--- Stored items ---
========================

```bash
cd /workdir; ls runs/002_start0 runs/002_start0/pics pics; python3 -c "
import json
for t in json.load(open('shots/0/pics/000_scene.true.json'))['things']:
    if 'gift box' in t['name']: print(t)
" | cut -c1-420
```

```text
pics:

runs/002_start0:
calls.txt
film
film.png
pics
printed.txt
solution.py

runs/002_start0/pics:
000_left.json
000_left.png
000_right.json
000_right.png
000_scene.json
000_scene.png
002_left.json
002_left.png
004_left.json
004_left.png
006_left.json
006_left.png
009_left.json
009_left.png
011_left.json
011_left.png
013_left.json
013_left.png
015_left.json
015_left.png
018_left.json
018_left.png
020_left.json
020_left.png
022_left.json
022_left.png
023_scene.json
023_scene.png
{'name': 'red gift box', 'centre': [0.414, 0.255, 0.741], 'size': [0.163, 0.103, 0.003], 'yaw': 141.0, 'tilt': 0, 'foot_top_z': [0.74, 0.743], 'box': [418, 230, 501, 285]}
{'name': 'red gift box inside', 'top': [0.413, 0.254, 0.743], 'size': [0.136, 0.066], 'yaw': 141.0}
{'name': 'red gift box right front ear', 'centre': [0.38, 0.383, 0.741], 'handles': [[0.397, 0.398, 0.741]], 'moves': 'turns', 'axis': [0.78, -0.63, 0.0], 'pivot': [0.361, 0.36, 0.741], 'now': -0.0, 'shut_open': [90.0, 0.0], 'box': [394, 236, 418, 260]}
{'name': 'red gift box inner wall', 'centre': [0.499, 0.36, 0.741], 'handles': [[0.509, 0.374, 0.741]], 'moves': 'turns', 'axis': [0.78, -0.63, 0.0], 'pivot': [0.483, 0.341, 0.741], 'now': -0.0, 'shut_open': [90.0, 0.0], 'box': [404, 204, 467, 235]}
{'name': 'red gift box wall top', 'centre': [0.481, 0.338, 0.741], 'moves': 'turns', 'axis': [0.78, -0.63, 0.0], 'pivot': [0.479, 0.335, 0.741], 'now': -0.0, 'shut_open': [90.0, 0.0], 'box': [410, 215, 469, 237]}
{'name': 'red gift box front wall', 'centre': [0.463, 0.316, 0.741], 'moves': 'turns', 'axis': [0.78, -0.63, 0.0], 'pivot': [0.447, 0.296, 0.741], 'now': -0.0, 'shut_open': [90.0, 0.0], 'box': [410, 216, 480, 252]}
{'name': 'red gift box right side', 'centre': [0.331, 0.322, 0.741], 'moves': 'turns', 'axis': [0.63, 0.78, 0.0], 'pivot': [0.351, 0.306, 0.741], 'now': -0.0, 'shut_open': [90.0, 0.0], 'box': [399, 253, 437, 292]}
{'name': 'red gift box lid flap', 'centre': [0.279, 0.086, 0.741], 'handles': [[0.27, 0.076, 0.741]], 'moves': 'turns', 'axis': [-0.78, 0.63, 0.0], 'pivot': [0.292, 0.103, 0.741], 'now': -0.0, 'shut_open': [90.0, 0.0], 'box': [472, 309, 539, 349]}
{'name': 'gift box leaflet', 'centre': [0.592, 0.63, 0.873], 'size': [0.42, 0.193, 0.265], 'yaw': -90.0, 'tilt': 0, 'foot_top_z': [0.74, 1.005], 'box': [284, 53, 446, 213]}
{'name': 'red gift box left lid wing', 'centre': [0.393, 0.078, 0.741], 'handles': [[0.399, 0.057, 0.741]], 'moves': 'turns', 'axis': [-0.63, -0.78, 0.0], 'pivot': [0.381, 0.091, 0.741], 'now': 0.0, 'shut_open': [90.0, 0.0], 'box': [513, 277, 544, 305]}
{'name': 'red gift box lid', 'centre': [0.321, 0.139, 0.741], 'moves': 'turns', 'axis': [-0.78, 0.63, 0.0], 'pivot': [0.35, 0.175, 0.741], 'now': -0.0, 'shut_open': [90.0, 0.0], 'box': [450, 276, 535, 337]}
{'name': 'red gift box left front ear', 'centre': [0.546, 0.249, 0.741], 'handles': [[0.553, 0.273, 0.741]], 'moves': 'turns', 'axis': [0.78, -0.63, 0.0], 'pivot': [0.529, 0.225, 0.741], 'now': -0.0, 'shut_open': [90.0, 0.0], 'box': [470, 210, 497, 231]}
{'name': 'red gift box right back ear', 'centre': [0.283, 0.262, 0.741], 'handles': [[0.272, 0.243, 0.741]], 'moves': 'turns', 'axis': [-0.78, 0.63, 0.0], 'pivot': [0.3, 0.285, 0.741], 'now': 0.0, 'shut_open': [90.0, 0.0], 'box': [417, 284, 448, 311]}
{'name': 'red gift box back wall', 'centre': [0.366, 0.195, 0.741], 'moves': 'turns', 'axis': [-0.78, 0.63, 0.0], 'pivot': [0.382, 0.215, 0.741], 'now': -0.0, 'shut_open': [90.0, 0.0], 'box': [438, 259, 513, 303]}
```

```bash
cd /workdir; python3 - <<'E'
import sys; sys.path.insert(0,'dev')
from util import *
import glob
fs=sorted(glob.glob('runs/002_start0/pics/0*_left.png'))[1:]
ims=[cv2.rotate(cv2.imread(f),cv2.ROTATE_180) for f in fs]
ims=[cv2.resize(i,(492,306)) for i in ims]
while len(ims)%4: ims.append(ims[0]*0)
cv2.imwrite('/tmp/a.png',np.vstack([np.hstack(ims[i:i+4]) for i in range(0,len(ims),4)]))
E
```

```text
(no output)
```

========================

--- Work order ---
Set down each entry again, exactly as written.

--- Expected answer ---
```bash
cd /workdir; ls runs/002_start0 runs/002_start0/pics pics; python3 -c "
import json
for t in json.load(open('shots/0/pics/000_scene.true.json'))['things']:
    if 'gift box' in t['name']: print(t)
" | cut -c1-420
```

```text
pics:

runs/002_start0:
calls.txt
film
film.png
pics
printed.txt
solution.py

runs/002_start0/pics:
000_left.json
000_left.png
000_right.json
000_right.png
000_scene.json
000_scene.png
002_left.json
002_left.png
004_left.json
004_left.png
006_left.json
006_left.png
009_left.json
009_left.png
011_left.json
011_left.png
013_left.json
013_left.png
015_left.json
015_left.png
018_left.json
018_left.png
020_left.json
020_left.png
022_left.json
022_left.png
023_scene.json
023_scene.png
{'name': 'red gift box', 'centre': [0.414, 0.255, 0.741], 'size': [0.163, 0.103, 0.003], 'yaw': 141.0, 'tilt': 0, 'foot_top_z': [0.74, 0.743], 'box': [418, 230, 501, 285]}
{'name': 'red gift box inside', 'top': [0.413, 0.254, 0.743], 'size': [0.136, 0.066], 'yaw': 141.0}
{'name': 'red gift box right front ear', 'centre': [0.38, 0.383, 0.741], 'handles': [[0.397, 0.398, 0.741]], 'moves': 'turns', 'axis': [0.78, -0.63, 0.0], 'pivot': [0.361, 0.36, 0.741], 'now': -0.0, 'shut_open': [90.0, 0.0], 'box': [394, 236, 418, 260]}
{'name': 'red gift box inner wall', 'centre': [0.499, 0.36, 0.741], 'handles': [[0.509, 0.374, 0.741]], 'moves': 'turns', 'axis': [0.78, -0.63, 0.0], 'pivot': [0.483, 0.341, 0.741], 'now': -0.0, 'shut_open': [90.0, 0.0], 'box': [404, 204, 467, 235]}
{'name': 'red gift box wall top', 'centre': [0.481, 0.338, 0.741], 'moves': 'turns', 'axis': [0.78, -0.63, 0.0], 'pivot': [0.479, 0.335, 0.741], 'now': -0.0, 'shut_open': [90.0, 0.0], 'box': [410, 215, 469, 237]}
{'name': 'red gift box front wall', 'centre': [0.463, 0.316, 0.741], 'moves': 'turns', 'axis': [0.78, -0.63, 0.0], 'pivot': [0.447, 0.296, 0.741], 'now': -0.0, 'shut_open': [90.0, 0.0], 'box': [410, 216, 480, 252]}
{'name': 'red gift box right side', 'centre': [0.331, 0.322, 0.741], 'moves': 'turns', 'axis': [0.63, 0.78, 0.0], 'pivot': [0.351, 0.306, 0.741], 'now': -0.0, 'shut_open': [90.0, 0.0], 'box': [399, 253, 437, 292]}
{'name': 'red gift box lid flap', 'centre': [0.279, 0.086, 0.741], 'handles': [[0.27, 0.076, 0.741]], 'moves': 'turns', 'axis': [-0.78, 0.63, 0.0], 'pivot': [0.292, 0.103, 0.741], 'now': -0.0, 'shut_open': [90.0, 0.0], 'box': [472, 309, 539, 349]}
{'name': 'gift box leaflet', 'centre': [0.592, 0.63, 0.873], 'size': [0.42, 0.193, 0.265], 'yaw': -90.0, 'tilt': 0, 'foot_top_z': [0.74, 1.005], 'box': [284, 53, 446, 213]}
{'name': 'red gift box left lid wing', 'centre': [0.393, 0.078, 0.741], 'handles': [[0.399, 0.057, 0.741]], 'moves': 'turns', 'axis': [-0.63, -0.78, 0.0], 'pivot': [0.381, 0.091, 0.741], 'now': 0.0, 'shut_open': [90.0, 0.0], 'box': [513, 277, 544, 305]}
{'name': 'red gift box lid', 'centre': [0.321, 0.139, 0.741], 'moves': 'turns', 'axis': [-0.78, 0.63, 0.0], 'pivot': [0.35, 0.175, 0.741], 'now': -0.0, 'shut_open': [90.0, 0.0], 'box': [450, 276, 535, 337]}
{'name': 'red gift box left front ear', 'centre': [0.546, 0.249, 0.741], 'handles': [[0.553, 0.273, 0.741]], 'moves': 'turns', 'axis': [0.78, -0.63, 0.0], 'pivot': [0.529, 0.225, 0.741], 'now': -0.0, 'shut_open': [90.0, 0.0], 'box': [470, 210, 497, 231]}
{'name': 'red gift box right back ear', 'centre': [0.283, 0.262, 0.741], 'handles': [[0.272, 0.243, 0.741]], 'moves': 'turns', 'axis': [-0.78, 0.63, 0.0], 'pivot': [0.3, 0.285, 0.741], 'now': 0.0, 'shut_open': [90.0, 0.0], 'box': [417, 284, 448, 311]}
{'name': 'red gift box back wall', 'centre': [0.366, 0.195, 0.741], 'moves': 'turns', 'axis': [-0.78, 0.63, 0.0], 'pivot': [0.382, 0.215, 0.741], 'now': -0.0, 'shut_open': [90.0, 0.0], 'box': [438, 259, 513, 303]}
```

```bash
cd /workdir; python3 - <<'E'
import sys; sys.path.insert(0,'dev')
from util import *
import glob
fs=sorted(glob.glob('runs/002_start0/pics/0*_left.png'))[1:]
ims=[cv2.rotate(cv2.imread(f),cv2.ROTATE_180) for f in fs]
ims=[cv2.resize(i,(492,306)) for i in ims]
while len(ims)%4: ims.append(ims[0]*0)
cv2.imwrite('/tmp/a.png',np.vstack([np.hstack(ims[i:i+4]) for i in range(0,len(ims),4)]))
E
```

```text
(no output)
```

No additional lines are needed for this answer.